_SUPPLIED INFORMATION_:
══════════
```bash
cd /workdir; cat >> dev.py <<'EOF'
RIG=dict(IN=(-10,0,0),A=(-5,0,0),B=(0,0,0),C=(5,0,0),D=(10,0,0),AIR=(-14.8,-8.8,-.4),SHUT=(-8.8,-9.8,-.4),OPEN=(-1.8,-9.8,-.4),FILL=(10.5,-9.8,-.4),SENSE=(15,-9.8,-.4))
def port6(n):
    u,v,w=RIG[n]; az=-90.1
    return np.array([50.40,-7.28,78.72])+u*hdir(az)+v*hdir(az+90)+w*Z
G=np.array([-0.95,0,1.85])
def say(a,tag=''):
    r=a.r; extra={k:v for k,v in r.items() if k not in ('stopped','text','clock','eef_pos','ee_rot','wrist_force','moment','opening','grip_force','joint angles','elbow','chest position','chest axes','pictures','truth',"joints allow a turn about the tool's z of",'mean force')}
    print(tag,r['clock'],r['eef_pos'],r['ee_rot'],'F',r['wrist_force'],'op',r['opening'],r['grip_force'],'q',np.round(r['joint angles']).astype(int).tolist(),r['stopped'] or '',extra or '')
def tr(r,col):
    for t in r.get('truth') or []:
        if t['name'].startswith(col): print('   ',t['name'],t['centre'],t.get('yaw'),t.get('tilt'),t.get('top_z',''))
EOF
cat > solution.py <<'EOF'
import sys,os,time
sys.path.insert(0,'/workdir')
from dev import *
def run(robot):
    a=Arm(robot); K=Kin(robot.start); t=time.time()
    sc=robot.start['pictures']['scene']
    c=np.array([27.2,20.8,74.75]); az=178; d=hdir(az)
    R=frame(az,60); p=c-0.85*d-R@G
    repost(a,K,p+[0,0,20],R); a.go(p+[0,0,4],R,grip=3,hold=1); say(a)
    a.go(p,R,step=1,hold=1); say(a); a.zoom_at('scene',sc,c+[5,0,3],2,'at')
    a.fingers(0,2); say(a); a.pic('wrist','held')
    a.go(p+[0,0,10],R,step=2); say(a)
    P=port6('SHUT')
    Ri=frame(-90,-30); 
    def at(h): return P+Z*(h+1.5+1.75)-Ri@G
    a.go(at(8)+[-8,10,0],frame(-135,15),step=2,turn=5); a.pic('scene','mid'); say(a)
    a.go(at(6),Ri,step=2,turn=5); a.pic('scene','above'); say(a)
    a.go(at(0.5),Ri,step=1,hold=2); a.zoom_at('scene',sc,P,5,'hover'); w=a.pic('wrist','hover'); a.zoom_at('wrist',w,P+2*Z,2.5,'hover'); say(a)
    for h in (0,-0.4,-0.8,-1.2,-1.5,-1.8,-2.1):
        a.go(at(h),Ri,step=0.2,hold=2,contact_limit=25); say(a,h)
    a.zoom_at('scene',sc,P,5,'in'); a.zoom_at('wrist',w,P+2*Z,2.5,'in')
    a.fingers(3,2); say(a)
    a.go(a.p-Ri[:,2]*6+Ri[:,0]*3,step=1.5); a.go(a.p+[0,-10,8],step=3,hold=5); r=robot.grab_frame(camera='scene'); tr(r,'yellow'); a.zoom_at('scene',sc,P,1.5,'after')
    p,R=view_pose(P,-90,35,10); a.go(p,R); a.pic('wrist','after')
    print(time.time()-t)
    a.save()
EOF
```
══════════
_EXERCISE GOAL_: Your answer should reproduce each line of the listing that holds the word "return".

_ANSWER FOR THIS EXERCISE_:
    return np.array([50.40,-7.28,78.72])+u*hdir(az)+v*hdir(az+90)+w*Z
    def at(h): return P+Z*(h+1.5+1.75)-Ri@G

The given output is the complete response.